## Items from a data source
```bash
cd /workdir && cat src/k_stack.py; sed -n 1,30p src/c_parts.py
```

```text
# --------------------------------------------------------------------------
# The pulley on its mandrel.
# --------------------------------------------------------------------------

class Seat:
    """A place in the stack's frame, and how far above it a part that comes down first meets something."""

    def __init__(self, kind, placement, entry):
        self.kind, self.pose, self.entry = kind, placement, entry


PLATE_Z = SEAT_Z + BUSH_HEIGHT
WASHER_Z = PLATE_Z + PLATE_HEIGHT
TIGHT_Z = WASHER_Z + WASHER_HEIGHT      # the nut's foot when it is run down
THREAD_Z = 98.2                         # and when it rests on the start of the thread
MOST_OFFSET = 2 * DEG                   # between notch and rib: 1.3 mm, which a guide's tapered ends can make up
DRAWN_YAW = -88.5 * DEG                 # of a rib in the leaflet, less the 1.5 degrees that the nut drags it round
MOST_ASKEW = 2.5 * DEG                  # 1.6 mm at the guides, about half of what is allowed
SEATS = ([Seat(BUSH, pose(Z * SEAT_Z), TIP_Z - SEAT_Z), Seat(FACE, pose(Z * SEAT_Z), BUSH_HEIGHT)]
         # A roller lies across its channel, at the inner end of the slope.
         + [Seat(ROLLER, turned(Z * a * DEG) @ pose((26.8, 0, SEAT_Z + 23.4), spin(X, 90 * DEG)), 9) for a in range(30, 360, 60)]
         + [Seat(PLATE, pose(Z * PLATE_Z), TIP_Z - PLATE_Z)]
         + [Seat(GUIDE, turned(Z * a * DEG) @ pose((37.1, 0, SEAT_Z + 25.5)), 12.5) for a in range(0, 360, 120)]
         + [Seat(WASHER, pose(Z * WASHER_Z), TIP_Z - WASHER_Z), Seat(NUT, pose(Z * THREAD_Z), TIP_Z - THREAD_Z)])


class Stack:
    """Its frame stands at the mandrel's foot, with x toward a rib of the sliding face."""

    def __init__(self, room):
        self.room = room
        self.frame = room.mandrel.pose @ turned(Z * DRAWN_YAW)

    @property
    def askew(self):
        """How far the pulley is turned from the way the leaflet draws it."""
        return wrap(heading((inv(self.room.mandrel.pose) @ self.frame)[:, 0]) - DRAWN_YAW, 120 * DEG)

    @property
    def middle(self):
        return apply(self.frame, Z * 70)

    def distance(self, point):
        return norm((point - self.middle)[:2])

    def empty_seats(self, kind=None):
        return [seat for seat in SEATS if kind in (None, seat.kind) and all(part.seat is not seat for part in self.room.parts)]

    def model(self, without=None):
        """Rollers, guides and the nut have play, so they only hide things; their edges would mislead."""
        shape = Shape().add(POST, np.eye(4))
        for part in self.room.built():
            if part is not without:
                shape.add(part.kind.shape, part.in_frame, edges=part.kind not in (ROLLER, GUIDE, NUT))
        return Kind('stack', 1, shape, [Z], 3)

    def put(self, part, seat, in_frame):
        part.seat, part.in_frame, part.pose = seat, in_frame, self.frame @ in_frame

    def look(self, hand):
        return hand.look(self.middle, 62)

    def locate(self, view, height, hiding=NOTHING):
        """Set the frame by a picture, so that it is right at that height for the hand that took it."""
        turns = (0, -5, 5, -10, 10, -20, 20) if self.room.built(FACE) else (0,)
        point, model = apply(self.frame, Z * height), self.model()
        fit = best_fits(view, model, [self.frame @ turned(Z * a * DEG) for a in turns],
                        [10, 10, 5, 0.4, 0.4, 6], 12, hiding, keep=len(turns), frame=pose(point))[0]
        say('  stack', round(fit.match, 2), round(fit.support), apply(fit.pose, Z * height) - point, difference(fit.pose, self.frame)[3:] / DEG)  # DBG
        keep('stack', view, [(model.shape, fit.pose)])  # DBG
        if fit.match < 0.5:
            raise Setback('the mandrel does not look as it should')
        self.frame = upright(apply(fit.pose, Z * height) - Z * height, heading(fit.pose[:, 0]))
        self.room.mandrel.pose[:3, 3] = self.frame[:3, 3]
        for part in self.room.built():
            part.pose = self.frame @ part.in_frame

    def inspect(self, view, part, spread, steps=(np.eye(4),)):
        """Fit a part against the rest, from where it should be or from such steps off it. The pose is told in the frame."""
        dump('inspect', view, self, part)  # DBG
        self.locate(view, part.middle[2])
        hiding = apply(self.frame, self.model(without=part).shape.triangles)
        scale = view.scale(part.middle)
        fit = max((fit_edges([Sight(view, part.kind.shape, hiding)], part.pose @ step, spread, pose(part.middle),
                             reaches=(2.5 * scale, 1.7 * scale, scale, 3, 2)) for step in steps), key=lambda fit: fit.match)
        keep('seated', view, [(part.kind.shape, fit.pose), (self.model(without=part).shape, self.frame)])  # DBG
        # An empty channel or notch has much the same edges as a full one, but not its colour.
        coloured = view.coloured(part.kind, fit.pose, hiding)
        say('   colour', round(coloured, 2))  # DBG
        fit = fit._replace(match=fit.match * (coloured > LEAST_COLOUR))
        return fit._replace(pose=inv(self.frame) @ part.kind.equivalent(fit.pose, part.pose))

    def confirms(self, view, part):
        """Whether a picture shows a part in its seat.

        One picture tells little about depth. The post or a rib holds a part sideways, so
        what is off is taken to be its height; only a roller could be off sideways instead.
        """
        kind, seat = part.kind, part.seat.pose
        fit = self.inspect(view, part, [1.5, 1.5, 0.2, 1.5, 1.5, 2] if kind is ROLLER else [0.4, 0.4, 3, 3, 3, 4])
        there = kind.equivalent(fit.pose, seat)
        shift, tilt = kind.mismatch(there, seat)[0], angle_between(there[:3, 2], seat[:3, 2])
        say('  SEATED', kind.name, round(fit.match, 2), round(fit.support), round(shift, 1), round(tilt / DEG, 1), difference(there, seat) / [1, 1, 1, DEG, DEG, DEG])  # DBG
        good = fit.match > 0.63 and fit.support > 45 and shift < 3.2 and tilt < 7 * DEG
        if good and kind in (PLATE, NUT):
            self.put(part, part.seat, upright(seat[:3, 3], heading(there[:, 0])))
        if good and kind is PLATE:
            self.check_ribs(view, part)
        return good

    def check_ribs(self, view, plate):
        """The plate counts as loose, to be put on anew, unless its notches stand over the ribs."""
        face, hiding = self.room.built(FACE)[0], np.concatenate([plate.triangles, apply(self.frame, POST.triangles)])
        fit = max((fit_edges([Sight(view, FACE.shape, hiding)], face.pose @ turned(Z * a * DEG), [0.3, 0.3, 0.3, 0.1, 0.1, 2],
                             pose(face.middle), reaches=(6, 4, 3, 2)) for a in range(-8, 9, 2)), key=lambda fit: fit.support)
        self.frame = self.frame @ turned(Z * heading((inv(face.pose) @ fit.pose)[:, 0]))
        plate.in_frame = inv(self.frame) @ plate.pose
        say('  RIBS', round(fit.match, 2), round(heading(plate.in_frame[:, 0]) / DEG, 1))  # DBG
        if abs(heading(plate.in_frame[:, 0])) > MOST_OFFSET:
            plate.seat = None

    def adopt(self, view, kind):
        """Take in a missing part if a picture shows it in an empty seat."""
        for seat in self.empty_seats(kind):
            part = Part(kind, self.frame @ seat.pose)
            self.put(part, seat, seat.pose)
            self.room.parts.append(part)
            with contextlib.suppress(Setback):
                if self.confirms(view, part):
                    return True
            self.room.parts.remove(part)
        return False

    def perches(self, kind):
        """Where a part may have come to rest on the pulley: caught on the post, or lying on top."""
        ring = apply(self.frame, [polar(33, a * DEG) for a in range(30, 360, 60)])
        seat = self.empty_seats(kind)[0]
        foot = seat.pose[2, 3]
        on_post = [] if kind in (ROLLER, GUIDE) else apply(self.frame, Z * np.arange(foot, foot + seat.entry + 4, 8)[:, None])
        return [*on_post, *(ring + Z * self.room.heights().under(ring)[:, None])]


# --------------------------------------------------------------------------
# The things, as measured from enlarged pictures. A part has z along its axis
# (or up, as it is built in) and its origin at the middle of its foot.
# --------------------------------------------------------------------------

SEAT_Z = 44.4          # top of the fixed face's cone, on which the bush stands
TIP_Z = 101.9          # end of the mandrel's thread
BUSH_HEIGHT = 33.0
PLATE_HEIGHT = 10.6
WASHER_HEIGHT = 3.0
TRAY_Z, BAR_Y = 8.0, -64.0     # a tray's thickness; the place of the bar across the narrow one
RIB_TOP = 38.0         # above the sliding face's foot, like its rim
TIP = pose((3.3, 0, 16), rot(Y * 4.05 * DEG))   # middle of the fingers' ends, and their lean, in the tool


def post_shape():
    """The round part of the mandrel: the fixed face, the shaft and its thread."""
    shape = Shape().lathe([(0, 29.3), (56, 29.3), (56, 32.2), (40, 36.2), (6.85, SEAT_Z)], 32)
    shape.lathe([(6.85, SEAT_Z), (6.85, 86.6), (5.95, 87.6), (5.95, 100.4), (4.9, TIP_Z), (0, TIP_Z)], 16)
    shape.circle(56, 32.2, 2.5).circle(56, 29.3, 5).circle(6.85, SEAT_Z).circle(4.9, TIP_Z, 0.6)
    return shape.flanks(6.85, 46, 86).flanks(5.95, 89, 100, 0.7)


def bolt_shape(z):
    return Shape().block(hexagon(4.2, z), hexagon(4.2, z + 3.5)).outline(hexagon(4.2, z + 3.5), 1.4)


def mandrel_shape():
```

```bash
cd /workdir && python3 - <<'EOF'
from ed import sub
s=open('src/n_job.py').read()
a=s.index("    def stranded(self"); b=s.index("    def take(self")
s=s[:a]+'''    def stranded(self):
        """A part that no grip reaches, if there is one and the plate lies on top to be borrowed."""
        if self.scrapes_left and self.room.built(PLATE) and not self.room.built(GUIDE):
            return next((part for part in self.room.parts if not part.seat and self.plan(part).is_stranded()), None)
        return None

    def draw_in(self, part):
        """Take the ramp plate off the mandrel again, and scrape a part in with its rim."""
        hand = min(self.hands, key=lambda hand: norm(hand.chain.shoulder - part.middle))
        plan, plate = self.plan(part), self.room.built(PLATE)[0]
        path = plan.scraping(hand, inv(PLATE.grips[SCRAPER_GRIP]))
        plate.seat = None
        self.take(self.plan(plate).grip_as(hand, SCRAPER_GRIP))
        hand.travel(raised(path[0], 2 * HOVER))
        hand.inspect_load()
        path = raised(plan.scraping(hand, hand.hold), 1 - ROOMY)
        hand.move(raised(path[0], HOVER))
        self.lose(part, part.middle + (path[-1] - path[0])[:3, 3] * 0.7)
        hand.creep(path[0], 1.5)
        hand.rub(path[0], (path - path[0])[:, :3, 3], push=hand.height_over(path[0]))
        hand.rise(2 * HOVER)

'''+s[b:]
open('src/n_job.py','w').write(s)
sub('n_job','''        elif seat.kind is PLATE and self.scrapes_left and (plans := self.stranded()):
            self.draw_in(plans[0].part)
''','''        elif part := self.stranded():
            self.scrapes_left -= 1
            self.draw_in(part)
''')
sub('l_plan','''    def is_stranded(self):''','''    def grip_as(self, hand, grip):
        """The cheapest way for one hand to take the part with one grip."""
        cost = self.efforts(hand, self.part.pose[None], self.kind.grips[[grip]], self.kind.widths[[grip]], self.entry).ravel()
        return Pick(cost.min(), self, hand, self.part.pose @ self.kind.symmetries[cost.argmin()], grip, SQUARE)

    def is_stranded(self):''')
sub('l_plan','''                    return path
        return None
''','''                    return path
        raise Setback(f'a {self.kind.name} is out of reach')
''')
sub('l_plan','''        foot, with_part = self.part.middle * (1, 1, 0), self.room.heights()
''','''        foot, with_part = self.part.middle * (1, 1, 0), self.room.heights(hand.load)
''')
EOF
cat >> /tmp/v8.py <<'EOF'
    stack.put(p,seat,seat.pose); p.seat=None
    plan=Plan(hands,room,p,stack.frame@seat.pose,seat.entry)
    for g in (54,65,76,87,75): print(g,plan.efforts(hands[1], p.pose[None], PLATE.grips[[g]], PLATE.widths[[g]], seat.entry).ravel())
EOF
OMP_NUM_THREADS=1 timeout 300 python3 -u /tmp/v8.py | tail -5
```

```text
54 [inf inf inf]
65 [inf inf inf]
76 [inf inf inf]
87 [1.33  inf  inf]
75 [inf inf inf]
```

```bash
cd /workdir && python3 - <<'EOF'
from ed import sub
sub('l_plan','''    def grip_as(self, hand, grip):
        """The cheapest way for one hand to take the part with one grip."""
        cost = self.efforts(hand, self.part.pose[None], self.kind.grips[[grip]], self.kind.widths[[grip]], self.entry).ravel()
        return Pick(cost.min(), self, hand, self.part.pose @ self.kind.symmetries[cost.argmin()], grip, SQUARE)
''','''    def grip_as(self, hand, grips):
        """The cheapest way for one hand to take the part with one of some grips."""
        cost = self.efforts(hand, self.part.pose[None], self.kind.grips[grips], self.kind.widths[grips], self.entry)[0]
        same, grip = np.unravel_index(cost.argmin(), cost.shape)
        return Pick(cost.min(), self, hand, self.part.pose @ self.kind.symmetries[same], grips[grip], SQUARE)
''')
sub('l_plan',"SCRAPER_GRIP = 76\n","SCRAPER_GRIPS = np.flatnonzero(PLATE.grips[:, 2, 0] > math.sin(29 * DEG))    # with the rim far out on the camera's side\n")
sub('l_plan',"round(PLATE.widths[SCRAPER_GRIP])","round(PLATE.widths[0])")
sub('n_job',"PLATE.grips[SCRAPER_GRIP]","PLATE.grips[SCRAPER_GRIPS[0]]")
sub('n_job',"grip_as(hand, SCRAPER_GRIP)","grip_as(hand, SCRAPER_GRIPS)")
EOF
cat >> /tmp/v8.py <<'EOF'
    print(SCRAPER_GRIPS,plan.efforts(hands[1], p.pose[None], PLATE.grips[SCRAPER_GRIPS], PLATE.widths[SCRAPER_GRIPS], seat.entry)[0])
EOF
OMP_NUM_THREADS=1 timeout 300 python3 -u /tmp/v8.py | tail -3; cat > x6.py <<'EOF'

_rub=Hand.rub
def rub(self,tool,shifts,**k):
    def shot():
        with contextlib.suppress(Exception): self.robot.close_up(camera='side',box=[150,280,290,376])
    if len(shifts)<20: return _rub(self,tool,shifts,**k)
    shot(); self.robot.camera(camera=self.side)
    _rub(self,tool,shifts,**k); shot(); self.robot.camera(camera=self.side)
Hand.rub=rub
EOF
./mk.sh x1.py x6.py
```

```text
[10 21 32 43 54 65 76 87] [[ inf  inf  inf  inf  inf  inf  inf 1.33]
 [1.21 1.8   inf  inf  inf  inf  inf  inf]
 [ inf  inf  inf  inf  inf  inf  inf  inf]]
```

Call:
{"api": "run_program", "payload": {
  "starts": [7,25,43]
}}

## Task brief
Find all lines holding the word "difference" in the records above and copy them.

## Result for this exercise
        say('  stack', round(fit.match, 2), round(fit.support), apply(fit.pose, Z * height) - point, difference(fit.pose, self.frame)[3:] / DEG)  # DBG
        say('  SEATED', kind.name, round(fit.match, 2), round(fit.support), round(shift, 1), round(tilt / DEG, 1), difference(there, seat) / [1, 1, 1, DEG, DEG, DEG])  # DBG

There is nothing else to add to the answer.